„Gottesgeschenk“ und türkischer Gewaltexport

von Martin Schuck

Martin Schuck

Vermutlich wird der 15. Juli 2016 als Schicksalstag in die Geschichte der Türkei eingehen. Schuld daran ist weniger der noch in der gleichen Nacht niedergeschlagene Militärputsch, als vielmehr das, was der türkischen Präsident Recep Tayyip Erdogan aus diesem „Gottesgeschenk“ gemacht hat: einen „Festtag der Demokratie“, der in Zukunft als Staatsfeiertag begangen werden soll, weil mutige Landsleute seinem Aufruf folgten und massenhaft auf die Straße gingen, um sich den Panzern in den Weg zu stellen.

Die anschließenden Massenverhaftungen und „Säuberungsaktionen“ im Militärapparat, in der Justiz und im gesamten Bildungswesen ließen fragen, woher Erdogan so schnell Informationen über Beteiligte und Sympathisanten des Putsches bekommen hatte. Erdogan selbst wusste jedoch sofort, wer hinter dem Umsturzversuch stand: sein früherer Weggefährte Fethullah Gülen.

Der Imam aus Anatolien lebt seit 1999 im Exil in den USA, weil er in der Türkei zur islamischen Unterwanderung der staatlichen Institutionen aufgerufen hatte. Anfangs unterstützte er Erdogans Versuch, die säkulare Ordnung der Türkei in einen islamischen Staat zu überführen, mit allen ihm zur Verfügung stehenden Mitteln. Diese bestehen in einem über Jahrzehnte gewachsenen Verbund von Moschee-Gemeinden, Stiftungen und Bildungseinrichtungen, die Gülen zunächst in der Türkei und seit den 1990er Jahren auch international aufgebaut hatte. In Deutschland ist die Gülen-Bewegung mit nicht sofort als islamisch erkennbaren Bildungsvereinen und Nachhilfezentren aktiv, zum Beispiel mit den Sema-Schulen in Mannheim.

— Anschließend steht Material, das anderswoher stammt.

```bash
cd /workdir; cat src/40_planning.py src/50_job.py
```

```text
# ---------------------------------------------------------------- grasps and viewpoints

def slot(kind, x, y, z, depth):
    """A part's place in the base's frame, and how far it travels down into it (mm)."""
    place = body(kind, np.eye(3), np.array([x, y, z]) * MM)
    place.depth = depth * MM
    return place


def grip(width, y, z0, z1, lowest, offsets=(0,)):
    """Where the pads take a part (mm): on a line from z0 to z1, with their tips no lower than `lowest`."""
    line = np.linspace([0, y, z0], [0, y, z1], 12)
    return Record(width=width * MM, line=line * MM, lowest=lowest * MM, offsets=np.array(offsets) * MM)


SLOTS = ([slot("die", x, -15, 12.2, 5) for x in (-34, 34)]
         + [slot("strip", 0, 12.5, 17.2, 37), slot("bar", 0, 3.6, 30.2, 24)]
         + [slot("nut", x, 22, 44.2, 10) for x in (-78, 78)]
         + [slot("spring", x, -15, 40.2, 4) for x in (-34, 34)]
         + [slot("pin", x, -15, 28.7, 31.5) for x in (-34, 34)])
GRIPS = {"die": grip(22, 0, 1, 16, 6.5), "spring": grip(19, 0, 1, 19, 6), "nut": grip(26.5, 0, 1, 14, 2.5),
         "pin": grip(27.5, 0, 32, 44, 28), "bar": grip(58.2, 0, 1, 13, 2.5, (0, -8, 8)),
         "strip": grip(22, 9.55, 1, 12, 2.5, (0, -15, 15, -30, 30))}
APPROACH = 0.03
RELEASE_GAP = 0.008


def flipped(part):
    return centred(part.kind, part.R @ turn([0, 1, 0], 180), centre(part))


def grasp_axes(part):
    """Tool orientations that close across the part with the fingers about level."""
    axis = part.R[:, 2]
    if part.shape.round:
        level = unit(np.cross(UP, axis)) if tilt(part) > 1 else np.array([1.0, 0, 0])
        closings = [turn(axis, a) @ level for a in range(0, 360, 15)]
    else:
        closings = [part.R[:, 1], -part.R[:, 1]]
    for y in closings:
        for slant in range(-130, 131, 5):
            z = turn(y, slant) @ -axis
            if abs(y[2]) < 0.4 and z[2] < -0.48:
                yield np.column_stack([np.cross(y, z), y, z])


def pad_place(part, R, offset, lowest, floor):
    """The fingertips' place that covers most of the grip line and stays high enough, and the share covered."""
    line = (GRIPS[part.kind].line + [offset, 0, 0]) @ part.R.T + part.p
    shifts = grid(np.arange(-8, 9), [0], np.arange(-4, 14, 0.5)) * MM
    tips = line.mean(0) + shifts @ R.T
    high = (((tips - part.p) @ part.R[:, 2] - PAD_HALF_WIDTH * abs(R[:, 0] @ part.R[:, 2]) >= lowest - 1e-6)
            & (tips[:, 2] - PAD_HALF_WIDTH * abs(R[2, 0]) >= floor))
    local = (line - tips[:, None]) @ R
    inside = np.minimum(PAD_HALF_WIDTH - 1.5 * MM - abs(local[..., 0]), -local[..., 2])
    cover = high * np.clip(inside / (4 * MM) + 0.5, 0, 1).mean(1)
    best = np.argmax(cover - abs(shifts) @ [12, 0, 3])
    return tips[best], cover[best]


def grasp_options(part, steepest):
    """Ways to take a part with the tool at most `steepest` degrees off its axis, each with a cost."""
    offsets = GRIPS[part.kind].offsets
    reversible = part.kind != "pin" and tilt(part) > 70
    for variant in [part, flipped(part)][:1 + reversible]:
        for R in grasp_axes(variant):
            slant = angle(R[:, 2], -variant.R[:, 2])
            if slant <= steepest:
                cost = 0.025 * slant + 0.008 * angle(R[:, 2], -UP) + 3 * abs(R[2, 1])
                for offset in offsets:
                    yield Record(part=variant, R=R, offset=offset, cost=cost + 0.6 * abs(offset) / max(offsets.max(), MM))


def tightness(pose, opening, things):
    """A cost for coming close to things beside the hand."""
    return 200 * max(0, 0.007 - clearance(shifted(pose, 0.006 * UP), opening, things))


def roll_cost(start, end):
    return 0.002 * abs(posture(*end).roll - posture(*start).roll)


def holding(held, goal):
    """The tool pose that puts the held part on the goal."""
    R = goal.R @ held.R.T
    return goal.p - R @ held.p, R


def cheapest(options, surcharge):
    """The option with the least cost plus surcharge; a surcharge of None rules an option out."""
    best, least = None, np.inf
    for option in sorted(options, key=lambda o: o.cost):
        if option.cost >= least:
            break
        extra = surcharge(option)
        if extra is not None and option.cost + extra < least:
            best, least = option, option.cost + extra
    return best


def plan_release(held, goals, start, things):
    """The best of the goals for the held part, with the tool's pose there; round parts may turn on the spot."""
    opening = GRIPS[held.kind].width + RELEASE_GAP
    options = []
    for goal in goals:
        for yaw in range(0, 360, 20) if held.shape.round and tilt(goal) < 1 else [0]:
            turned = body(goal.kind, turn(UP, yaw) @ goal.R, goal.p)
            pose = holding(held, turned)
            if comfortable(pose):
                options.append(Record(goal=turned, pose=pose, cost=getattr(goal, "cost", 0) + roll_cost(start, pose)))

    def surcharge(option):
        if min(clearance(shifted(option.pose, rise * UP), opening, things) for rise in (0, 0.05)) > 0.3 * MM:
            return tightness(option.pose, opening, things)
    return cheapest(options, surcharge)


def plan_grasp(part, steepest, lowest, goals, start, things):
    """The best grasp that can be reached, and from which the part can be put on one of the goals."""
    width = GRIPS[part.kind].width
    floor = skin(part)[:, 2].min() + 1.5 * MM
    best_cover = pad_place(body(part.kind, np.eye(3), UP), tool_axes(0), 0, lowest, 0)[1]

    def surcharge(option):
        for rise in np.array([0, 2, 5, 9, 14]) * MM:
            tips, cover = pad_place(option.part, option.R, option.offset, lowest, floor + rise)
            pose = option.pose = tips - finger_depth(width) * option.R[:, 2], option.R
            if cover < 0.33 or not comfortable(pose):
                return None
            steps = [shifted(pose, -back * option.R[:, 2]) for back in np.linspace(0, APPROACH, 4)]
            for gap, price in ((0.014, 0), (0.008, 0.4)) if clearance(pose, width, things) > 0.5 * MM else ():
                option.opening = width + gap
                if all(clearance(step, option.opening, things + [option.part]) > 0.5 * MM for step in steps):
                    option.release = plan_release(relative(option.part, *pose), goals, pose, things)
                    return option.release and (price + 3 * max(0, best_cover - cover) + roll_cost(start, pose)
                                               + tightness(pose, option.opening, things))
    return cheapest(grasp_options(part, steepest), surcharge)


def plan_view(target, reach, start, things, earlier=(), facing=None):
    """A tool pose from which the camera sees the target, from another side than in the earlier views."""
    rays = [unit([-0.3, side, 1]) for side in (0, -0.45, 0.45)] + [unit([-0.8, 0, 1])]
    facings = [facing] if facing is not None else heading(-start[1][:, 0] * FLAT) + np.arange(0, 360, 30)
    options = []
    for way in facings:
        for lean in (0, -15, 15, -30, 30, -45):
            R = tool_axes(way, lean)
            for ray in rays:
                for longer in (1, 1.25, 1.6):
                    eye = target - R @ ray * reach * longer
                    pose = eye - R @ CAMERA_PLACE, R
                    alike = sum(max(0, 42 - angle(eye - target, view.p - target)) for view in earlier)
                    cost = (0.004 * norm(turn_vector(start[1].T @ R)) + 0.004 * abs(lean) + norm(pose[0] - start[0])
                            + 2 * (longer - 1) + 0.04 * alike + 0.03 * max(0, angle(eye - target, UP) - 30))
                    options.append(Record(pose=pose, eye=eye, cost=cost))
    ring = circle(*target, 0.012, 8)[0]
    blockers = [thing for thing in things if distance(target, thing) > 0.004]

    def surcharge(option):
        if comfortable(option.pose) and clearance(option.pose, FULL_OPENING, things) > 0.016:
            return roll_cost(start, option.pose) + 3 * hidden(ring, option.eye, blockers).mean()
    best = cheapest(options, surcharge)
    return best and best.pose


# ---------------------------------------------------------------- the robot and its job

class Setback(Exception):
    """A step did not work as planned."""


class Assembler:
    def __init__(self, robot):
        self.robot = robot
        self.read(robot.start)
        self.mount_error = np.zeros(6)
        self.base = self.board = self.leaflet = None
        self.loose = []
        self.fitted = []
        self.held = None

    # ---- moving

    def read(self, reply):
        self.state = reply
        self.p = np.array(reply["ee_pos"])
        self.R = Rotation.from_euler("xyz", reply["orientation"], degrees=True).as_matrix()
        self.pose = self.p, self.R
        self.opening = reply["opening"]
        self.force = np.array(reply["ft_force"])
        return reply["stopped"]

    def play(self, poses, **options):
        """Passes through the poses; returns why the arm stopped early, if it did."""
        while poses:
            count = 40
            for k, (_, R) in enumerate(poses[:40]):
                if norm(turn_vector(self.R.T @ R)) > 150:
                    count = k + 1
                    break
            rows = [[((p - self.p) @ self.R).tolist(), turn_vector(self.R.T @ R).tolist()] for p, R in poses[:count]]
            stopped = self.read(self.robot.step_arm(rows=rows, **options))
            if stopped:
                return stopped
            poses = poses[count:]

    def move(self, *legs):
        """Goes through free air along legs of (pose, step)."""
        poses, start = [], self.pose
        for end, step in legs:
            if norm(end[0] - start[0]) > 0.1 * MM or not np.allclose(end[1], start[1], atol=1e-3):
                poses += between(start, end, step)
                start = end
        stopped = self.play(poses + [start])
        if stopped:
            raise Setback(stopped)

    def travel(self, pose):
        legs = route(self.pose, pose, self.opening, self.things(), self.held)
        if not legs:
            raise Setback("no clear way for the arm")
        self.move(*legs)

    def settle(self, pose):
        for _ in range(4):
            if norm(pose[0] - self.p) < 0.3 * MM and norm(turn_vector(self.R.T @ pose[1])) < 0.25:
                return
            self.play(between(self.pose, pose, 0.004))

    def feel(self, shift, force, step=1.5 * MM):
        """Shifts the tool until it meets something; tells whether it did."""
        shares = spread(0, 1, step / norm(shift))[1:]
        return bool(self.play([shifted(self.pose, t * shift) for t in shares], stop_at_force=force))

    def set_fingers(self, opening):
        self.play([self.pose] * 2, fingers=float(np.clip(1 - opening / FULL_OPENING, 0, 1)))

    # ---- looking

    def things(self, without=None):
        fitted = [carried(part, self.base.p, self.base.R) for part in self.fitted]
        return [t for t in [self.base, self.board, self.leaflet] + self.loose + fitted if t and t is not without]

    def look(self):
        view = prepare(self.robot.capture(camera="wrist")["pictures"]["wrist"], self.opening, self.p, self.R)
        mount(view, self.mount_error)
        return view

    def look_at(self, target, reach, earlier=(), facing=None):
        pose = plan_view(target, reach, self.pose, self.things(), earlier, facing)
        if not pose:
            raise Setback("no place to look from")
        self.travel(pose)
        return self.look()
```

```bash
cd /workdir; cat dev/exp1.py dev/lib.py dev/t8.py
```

Gülen verschaffte sich eine große Anhängerschaft unter denjenigen gebildeten Schichten, die nicht dem Kemalismus zuneigten. Das machte ihn zwangsläufig zum Konkurrenten Erdogans. Nachdem es wegen Gülens Unterstützung der Proteste im Gezi-Park 2013 zum sich lange schon abzeichnenden Zerwürfnis zwischen beiden kam, suchte Erdogan nach einer Gelegenheit, sämtliche Anhänger Gülens aus öffentlichen Ämtern zu entfernen. Genau deshalb kam ihm der Putschversuch äußerst gelegen.

Erdogan beschränkt die Verfolgung der Gülen-Bewegung jedoch nicht auf die Türkei. In der Vergangenheit hat er bei Wahlkämpfen gezeigt, dass er alles versucht, seine Macht auch auf Türken, die im Ausland leben, auszudehnen. Gleich nach dem Putschversuch gab es auch in deutschen Städten Ausschreitungen, bei denen Anhänger Erdogans Einrichtungen der Gülen-Bewegung angriffen. Damit ­erreicht die totalitäre Wende in der ­Türkei auch die deutsche Innenpolitik. Da Erdogan seine Gegner an ­jedem Ort verfolgt, zeichnet sich ein ­türkischer Gewaltexport ab, der dem ­islamistischen Revolutionsexport aus Iran und Saudi-Arabien in nichts nachsteht. Stellvertreterkämpfe ­orientalischer Despoten sind aber das ­Letzte, was Europa gebrauchen kann.